It also means that in any meaningful way that a character can interact with the environment, the Allied and Axis HQs need also be congruent.
One possible use for this is previewing content. In a fantasy game, you could preview a new race that appears as a time only as enemies, but eventually is unlocked as playable. The players are still acting as the AI for the preview race, but are not experiencing the new representation.
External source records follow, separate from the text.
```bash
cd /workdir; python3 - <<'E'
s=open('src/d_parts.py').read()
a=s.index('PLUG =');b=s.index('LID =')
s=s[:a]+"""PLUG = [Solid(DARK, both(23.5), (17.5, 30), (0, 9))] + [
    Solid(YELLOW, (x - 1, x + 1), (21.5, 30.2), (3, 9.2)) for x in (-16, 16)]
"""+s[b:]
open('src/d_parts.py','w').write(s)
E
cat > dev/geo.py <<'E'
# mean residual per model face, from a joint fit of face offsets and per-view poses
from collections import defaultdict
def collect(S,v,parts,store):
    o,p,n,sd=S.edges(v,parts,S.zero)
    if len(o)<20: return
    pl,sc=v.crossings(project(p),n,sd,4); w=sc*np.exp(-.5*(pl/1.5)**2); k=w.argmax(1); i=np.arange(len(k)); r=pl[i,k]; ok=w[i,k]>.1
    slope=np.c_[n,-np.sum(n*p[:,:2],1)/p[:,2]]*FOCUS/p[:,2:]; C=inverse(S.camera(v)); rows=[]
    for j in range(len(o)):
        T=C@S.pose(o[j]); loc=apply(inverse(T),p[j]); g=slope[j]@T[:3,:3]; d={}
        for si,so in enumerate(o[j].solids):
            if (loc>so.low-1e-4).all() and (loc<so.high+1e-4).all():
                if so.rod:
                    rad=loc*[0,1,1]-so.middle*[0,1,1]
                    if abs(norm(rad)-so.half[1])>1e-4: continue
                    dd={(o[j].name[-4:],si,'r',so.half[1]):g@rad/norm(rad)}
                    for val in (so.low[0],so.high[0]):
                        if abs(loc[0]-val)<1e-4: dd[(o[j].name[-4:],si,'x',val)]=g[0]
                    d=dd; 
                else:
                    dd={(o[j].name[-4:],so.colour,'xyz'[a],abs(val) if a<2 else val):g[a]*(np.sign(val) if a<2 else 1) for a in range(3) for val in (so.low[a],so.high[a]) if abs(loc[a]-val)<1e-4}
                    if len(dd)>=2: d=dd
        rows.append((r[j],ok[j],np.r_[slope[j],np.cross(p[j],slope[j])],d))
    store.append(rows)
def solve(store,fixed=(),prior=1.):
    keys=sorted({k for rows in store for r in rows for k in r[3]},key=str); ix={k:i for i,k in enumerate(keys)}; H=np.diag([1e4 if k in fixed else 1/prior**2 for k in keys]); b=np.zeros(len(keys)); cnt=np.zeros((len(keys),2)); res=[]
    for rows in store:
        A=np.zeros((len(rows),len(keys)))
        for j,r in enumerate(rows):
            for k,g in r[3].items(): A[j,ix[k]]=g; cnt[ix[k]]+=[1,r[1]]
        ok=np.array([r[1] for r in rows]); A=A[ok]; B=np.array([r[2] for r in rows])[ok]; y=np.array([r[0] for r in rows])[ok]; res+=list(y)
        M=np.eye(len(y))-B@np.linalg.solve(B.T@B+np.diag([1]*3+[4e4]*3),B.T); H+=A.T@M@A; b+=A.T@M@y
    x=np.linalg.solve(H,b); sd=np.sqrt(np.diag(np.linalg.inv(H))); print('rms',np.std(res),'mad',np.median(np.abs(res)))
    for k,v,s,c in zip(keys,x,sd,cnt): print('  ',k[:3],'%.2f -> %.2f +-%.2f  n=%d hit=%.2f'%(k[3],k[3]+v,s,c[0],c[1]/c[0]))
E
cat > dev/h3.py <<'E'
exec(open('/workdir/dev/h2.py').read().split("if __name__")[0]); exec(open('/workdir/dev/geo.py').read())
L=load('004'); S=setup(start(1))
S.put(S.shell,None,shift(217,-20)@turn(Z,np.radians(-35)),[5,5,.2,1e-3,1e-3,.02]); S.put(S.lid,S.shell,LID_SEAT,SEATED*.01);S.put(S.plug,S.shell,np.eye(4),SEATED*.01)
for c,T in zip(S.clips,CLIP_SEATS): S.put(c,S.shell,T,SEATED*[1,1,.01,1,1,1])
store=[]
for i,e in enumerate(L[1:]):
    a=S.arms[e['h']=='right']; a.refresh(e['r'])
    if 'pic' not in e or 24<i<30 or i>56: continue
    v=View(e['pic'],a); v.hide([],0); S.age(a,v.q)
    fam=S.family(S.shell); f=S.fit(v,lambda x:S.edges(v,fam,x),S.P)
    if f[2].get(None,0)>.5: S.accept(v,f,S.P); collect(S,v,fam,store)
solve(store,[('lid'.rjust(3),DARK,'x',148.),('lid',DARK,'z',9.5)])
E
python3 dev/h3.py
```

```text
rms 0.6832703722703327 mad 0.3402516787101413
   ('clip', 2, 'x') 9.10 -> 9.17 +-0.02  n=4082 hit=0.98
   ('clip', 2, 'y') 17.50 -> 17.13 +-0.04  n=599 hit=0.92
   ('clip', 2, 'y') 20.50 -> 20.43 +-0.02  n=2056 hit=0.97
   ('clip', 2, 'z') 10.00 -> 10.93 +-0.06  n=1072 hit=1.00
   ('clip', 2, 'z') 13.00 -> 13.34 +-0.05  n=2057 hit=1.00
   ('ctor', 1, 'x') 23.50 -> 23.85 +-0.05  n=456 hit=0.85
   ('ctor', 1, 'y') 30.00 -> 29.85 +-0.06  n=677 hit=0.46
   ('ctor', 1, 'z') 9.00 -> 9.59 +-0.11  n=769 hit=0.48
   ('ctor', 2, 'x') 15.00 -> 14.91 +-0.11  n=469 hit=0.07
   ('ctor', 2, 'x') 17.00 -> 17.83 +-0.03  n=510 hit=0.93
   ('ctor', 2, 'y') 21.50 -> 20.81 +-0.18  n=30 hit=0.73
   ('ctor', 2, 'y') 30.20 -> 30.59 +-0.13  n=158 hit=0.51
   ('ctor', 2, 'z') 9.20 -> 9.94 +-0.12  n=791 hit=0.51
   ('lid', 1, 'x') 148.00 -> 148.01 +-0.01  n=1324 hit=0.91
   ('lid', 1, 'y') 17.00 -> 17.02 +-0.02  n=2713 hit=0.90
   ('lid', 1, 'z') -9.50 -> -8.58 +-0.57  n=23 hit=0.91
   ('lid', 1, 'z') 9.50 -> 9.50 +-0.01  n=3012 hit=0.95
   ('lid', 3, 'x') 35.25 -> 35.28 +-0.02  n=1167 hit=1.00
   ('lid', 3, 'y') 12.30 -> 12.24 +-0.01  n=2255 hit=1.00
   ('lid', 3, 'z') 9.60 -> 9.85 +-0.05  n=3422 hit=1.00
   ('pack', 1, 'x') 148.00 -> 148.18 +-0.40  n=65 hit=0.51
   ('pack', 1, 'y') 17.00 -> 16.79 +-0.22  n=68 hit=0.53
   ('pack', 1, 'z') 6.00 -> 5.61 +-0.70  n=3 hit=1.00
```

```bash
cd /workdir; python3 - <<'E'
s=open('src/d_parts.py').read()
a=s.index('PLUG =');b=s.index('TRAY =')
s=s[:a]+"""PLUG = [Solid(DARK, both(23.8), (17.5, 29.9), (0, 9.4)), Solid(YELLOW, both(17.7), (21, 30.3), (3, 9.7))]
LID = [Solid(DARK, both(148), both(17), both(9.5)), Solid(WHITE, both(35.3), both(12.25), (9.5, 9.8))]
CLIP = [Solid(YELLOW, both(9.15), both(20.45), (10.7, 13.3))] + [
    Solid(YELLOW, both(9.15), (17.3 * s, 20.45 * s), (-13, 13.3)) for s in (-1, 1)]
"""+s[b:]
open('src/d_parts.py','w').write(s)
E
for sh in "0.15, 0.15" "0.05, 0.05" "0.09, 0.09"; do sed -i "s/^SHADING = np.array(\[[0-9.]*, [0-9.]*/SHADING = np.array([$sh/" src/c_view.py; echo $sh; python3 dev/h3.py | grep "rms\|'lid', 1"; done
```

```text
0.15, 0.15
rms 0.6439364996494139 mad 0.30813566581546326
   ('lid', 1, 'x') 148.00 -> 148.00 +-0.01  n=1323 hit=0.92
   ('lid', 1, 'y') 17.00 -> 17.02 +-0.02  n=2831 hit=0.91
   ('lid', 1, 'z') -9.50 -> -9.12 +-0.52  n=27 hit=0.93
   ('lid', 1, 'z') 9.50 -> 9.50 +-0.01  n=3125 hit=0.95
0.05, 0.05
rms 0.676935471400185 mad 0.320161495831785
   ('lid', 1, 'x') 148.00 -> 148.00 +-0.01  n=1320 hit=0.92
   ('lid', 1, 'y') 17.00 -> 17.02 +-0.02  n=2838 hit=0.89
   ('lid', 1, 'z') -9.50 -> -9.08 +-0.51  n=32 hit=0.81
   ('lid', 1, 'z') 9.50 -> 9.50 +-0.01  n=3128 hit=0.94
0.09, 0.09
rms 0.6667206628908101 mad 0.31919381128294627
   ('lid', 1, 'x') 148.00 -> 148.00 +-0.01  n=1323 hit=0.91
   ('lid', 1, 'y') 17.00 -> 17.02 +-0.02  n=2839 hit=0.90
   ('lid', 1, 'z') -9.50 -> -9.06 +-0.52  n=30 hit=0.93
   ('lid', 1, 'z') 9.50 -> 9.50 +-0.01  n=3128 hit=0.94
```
When the race is unlocked, new and non-congruent abilities can be added.
-game over-
Tomorrow: Asymmetrical Representation Theme Week continues with Starcraft meets Fantastic Voyage .
Thanks for reading another action-packed installment of Design a Day. For background on the Design A Day challenge, take a peek here and here.












March 20th, 2006 at 5:39 pm |
Awesome. I registered for a disc, but they never sent it. Perhaps I don’t love America enough.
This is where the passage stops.